VDRN: E pegando o gancho da pergunta acima, o rap ainda sofre outro problema que é de pessoas de outros estados/regiões que se entregarem as gírias e costumes de outros estados só para ser mais “reconhecido” no rap nacional, como você enxerga isso?
RAPadura: Tem sido muito preocupante isso que está acontecendo, é uma das grandes causas da nossa falta de conhecimento e falta de aproximação de uns estados com os outros. Se cada estado tivesse um grupo de rap com a sua cara e sua essência nós aprenderíamos muito e ensinaríamos muito uns com os outros, isso não acontecendo, o crescimento e o domínio das grandes metrópoles tem aumentado sobre os outros estados e interiores brasileiros. Imagina você viajar pro ceará e conhecer grupos que fazem rap com forró, você viajar pra goiânia e ver gente fazendo rap com catira, indo para Pernambuco e vendo mc’s fazendo rap com maracatu, ir pra Brasília e ver as pessoas cantando o cerrado e a sua faúna, indo pro mato grosso e ouvindo grupos falarem sobre o pantanal e suas riquezas, indo inté ao Amapá e vendo grupos fazendo rap com o mara-baixo,
isso é lindo demais cabra, é o que espero ver antes de morrer, é pelo que luto também , quero através da musica que faço acordar as pessoas pra isso, isso acontecendo não deveremos pra seu ninguém, não existirá mais monopólio nenhum e então poderemos gritar ao mundo inteiro que fazemos rap nacional, que fazemos o rap mais enraizado do planeta.
VDRN: Você é um cara que sempre frisou em suas letras um amor a cultura hip hop e um amor a cultura nordestina. O que você acha de pessoas que estão no rap apenas com o intuito de ganhar dinheiro? O chamado “rap comercial”?

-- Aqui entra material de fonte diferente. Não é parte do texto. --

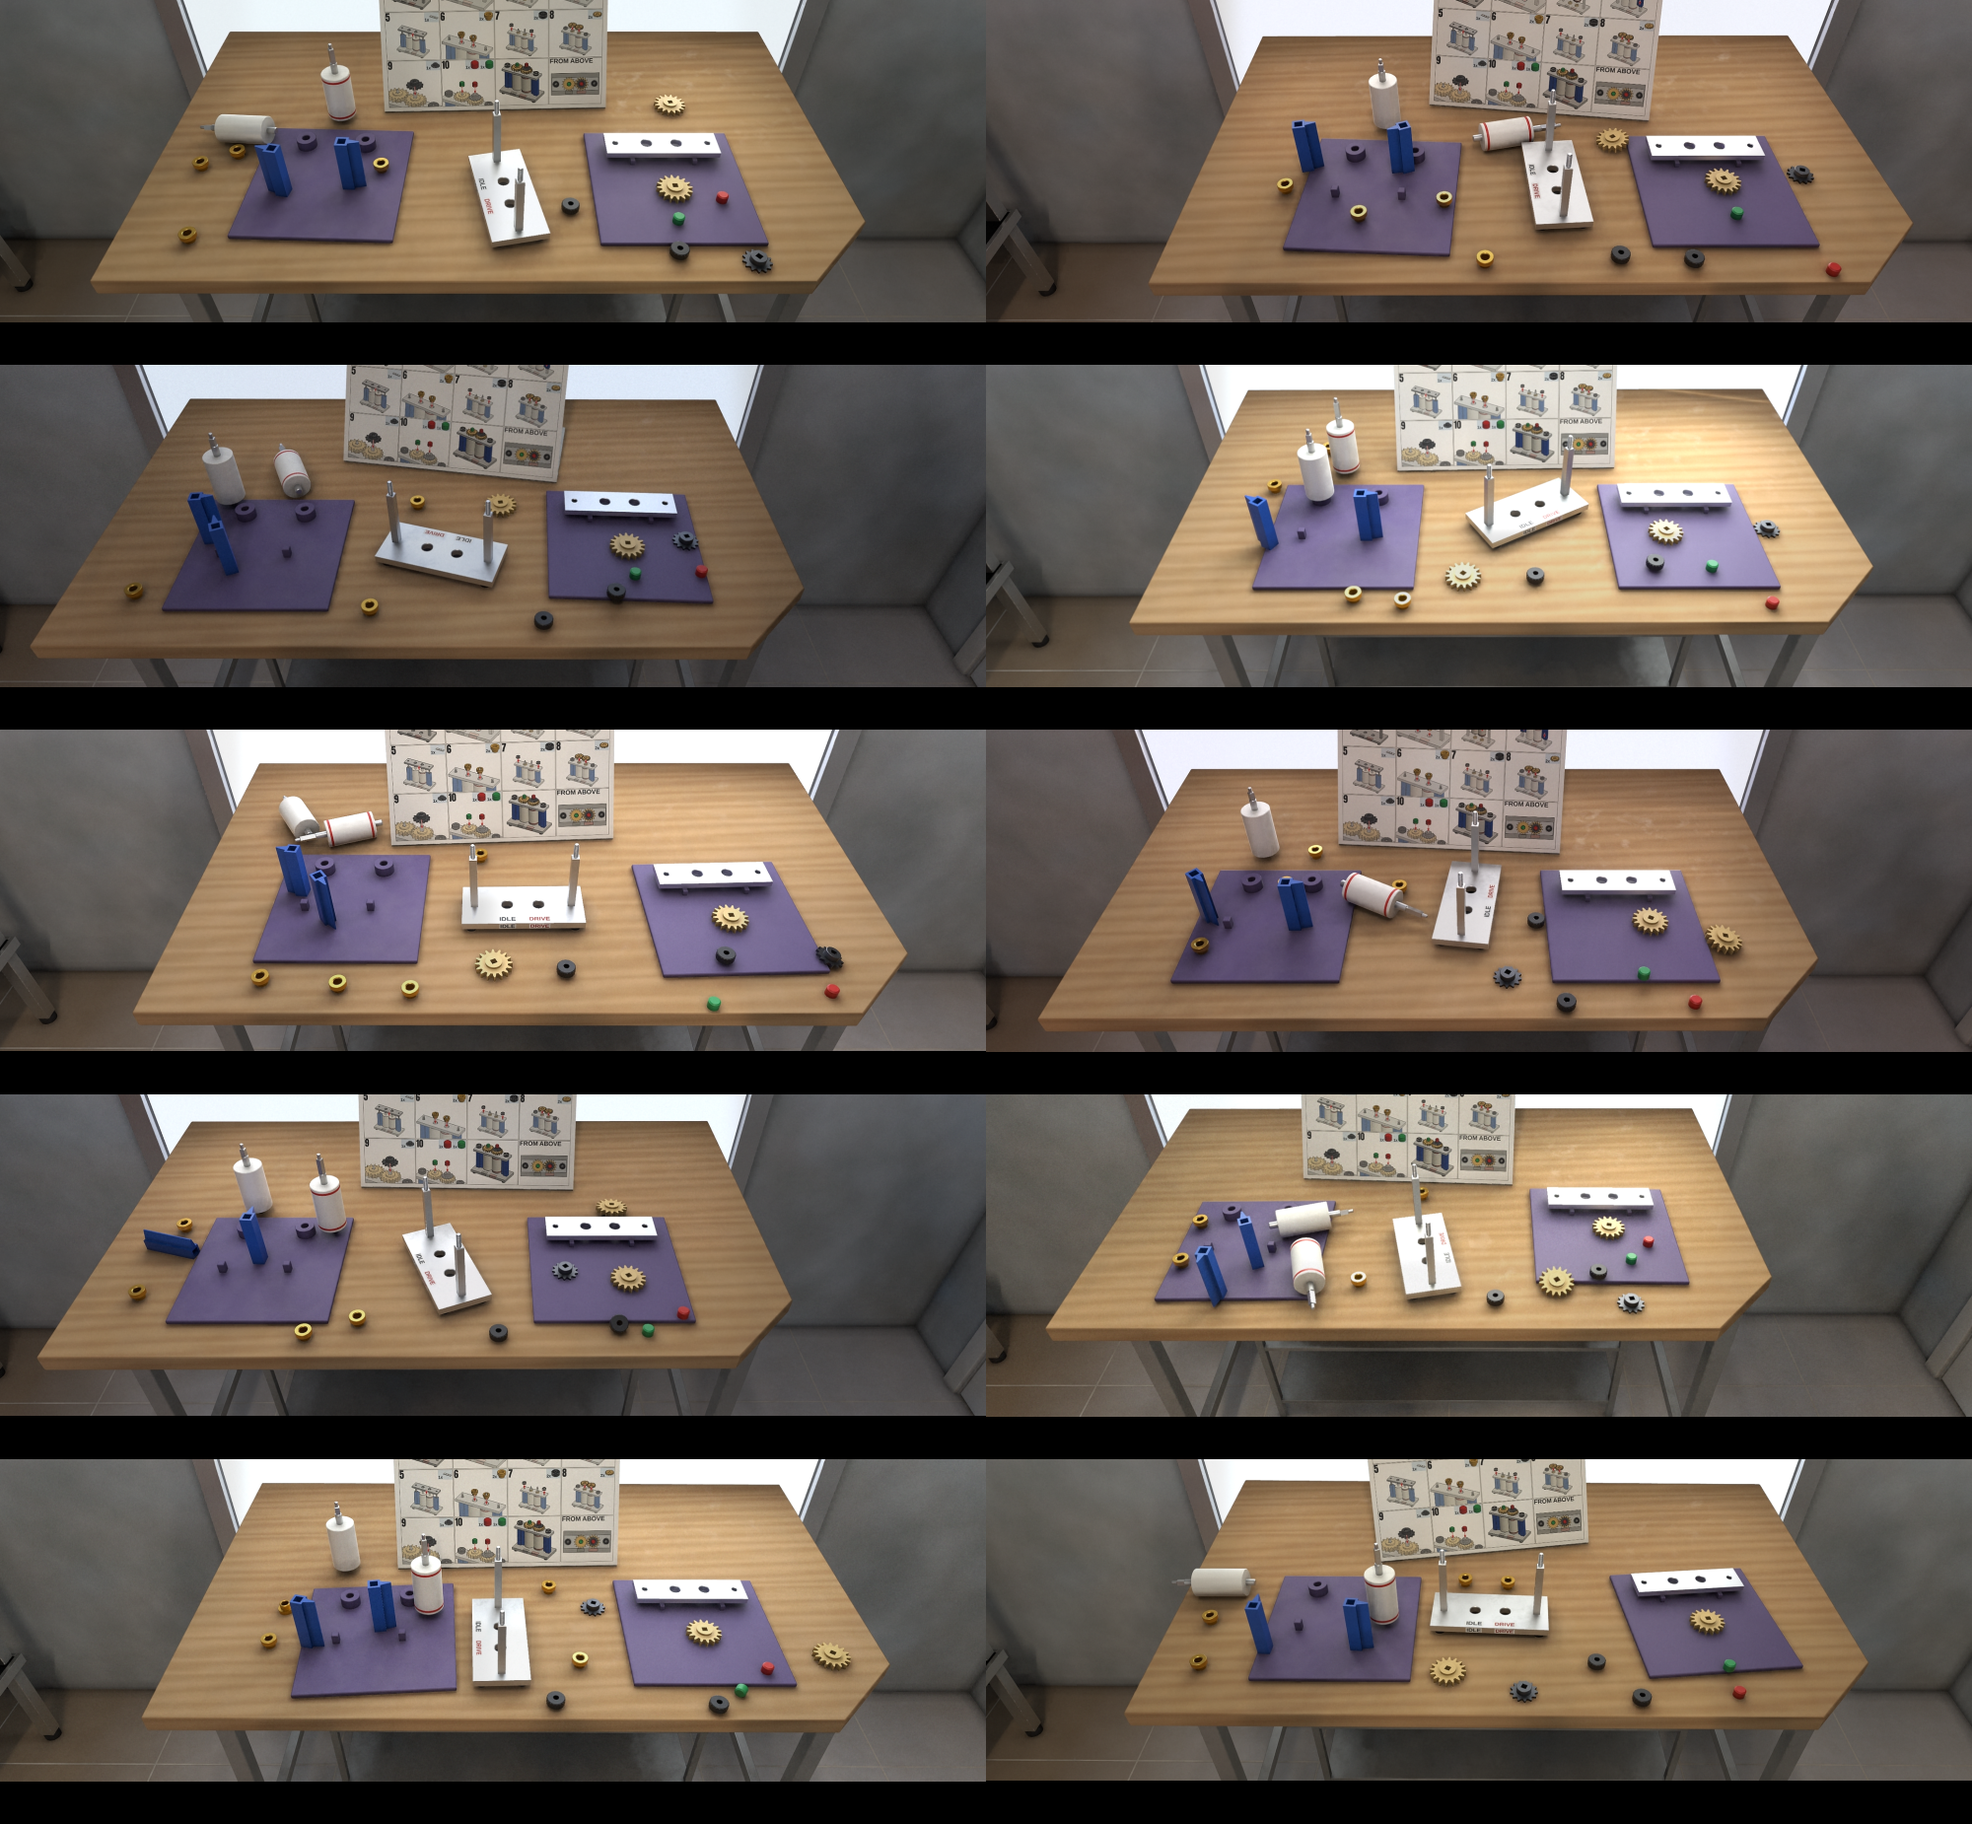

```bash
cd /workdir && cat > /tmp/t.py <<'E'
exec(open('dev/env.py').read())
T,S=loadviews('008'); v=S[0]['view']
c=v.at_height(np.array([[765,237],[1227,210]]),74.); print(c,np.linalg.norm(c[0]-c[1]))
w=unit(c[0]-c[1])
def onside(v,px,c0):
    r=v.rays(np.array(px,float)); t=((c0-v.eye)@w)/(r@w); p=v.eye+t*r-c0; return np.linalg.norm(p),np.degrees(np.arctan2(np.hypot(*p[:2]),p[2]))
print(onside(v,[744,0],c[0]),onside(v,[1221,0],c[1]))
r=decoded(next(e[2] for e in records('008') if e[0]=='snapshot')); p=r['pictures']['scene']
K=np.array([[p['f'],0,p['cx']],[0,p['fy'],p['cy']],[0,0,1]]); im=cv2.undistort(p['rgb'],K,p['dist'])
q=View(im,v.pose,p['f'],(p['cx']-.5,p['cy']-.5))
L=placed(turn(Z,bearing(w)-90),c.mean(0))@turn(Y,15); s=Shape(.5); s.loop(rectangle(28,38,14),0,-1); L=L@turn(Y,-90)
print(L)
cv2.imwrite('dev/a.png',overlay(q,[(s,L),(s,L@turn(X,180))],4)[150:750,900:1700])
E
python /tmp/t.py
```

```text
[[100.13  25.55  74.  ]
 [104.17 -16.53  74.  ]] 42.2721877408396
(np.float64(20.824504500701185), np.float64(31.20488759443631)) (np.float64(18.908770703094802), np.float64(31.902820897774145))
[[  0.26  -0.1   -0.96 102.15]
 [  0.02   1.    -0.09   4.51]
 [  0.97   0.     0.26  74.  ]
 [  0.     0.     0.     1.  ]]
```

RAPadura: Olha home, pra estar dentro disso primeiro tem que haver um chamado, algo que te toma por dentro e te faz realizar coisas que você nem sabia que podia fazer, é algo que brota em cada um, num é algo que você diga que vai fazer e faz, é algo mais forte que te toma e te capacita a fazer algo que você nunca viu em vida. Se você faz algo forçado direcionado a certo tipo de gente ou certo tipo de coisa tenha um mínimo de coerência de não chamar isso de música, música é algo que nasce espontaneamente, é algo que vem conforme o que você sente, não tem como você inventar um sentimento e cantar ele, sua alma só expressa aquilo que ela sente, você pode jogar palavras vazias ao vento,isso é uma coisa, agora exalar musica é outra coisa. O que podemos ver no cenário de hoje é todo mundo fazendo a mesma coisa, por quê? Por que ninguém quer expressar o que sente de verdade, sempre querem alguém pra copiar e tentar fazer igual e nunca vão poder por que cada um tem o seu lugar no espaço. O dinheiro pode comprar muita coisa, menos a dignidade, a sinceridade e a felicidade de um ser. Se o que faz é apenas para servir um comércio então estará vendendo a sua alma, por que sua poesia é a expressão do seu ser, e quando vende a expressão do seu ser está vendendo a sua alma.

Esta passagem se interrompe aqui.